ARB・ネプリライシン阻害薬(ARNi)は、レニン・アンジオテンシン系阻害薬(RAS-i)に比べ、慢性心不全例の転帰を有意に改善することが既に明らかにされている(PARADIGM-HF試験)。では、急性心筋梗塞(AMI)後の心機能低下例に対する有用性をRAS-iと比べるとどうなるか。この疑問に答えるべく実施されたランダム化比較試験 “PARADISE-MI”が5月15日、バーチャル開催の米国心臓病学会(ACC)で報告された。報告者はブリガム・アンド・ウィメンズ病院(米国)のMarc A. Pfeffer氏。言わずと知れた、AMI後左室リモデリングに対するACE阻害薬の有用性を初めて証明したSAVE試験の主任研究者である。
PARADISE-MI試験の対象は、AMI発症後0.5~7日以内に「左室駆出率(LVEF)≦40%」か「肺うっ血」を認め、かつ心血管系(CV)転帰増悪因子を有する5669例である。心不全既往例は除外されている(ARNiの適応があるため)。世界41カ国から登録され、東アジアでは中国(台湾含む)、韓国が参加している。

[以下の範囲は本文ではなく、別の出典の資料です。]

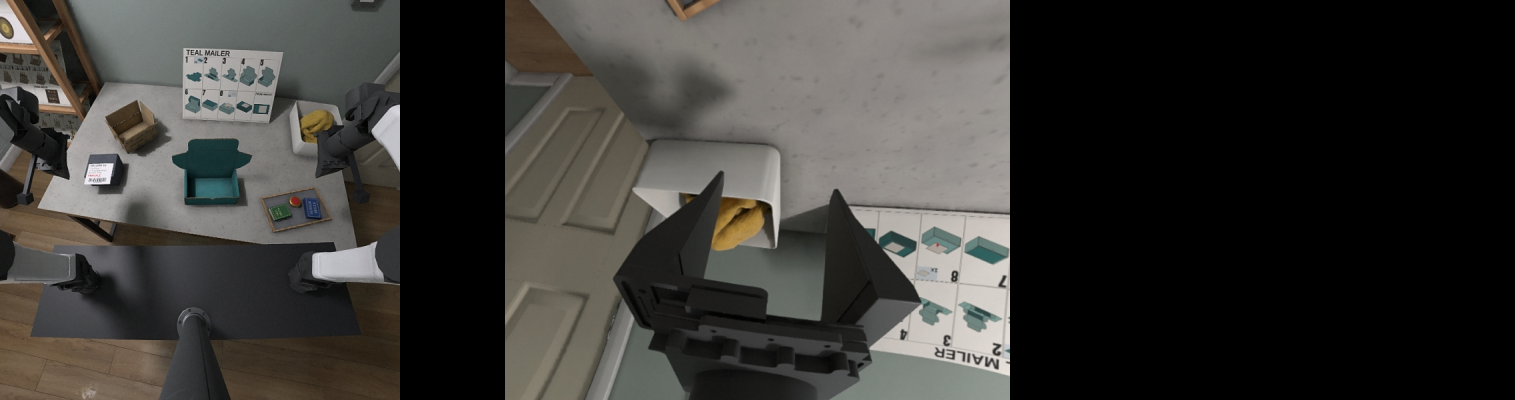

平均年齢は64歳、女性は25%弱、アジア人は17%を占めた。AMI発症から割り付けまでの平均日数は4.3日。89%が再灌流療法を受けていた。LVEF平均値は36.5%、56%が「Killip分類≧Ⅱ」だった。治療薬としては85%がβ遮断薬、92%が抗血小板薬2剤を処方されていた。なお試験前からRAS-iを服用していた78%では、それらの服用を中止した。
これら5669例は、ARNi“エンレスト”(ARB 103mg、ネプリライシン阻害薬97mg)1日2回群とACE阻害薬“ラミプリル”5mg 1日2回群にランダム化され、二重盲検法にて23カ月間(中央値)観察された。今回の患者群におけるこの用量・回数のラミプリル服用の有用性は、プラセボ対照ランダム化比較試験“AIRE”において、すでに証明されている。
その結果、1次評価項目である「CV死亡・心不全入院・外来での心不全発症」の発生率はARNi群:6.7/100例・年、ACE阻害薬群:7.4/100例・年となり、リスクに有意差は認められなかった(ハザード比[HR]:0.90、95%信頼区間[CI]:0.78-1.04)。Pfeffer氏によれば、有意差となるためには15%の相対リスク減少が必要だったという。なお、発生率曲線の解離は、試験開始後3カ月を待たずに始まっていた。これら1次評価項目を個別に検討しても、ACE阻害薬群との間に有意差はなかったが、いずれのイベントもARNi群で減少傾向を示した。また事前設定された探索的解析である「1次評価項目全イベント解析(初発イベントに限定せず)」では、ARNi群における相対リスクは0.79の有意低値となっていた(95%CI:0.65-0.97)。
1次評価項目の事前設定亜集団解析からは、注目すべき2つのサブグループが明らかになった。すなわち、年齢65歳「以上」と「未満」ではARNiの有効性に有意なばらつきがあり(P=0.007)、65歳以上でより有効だった。同様に、AMIに対するPCI施行の有無によるばらつきも認められ(P=0.005)、PCI施行例ではARNiの有効性が高くなっていた。ただしPfeffer氏は、この結果の臨床的意義については言及しなかった。
一方、Pfeffer氏が特に強調したのが、本試験におけるARNiの安全性である。有害事象、重篤有害事象とも、発現率はACE阻害薬群と差はなく、血管浮腫の発現率も0.5%だった。本試験には導入期間が設けられておらず、また血行動態破綻リスクが高い時期からの使用である(同氏はAMI急性期への静注ACE阻害薬が血行動態を破綻させたCONSENSUS Ⅱ試験に言及)。そのような点を考慮すると、ARNiの安全性はかなり高いというのが、同氏の評価だった。
なお、PARADISE-MI試験における死亡率は、ARNi群で7.5%、ACE阻害薬群で8.5%である(有意差なし)。Pfeffer氏は、同様の患者群を対象とした2003年報告のVALIANT試験において、ACE阻害薬群、ARB群とも19%超が死亡していたと指摘(観察期間中央値はほぼ同一)。この20年間でAMI例の死亡リスクが半減したと述べ、循環器専門医たちを讃えた。
本試験はNovartis社の支援を受けて実施された。また安全性確認のため、非盲検下で延長観察が継続中である(NCT04637555)。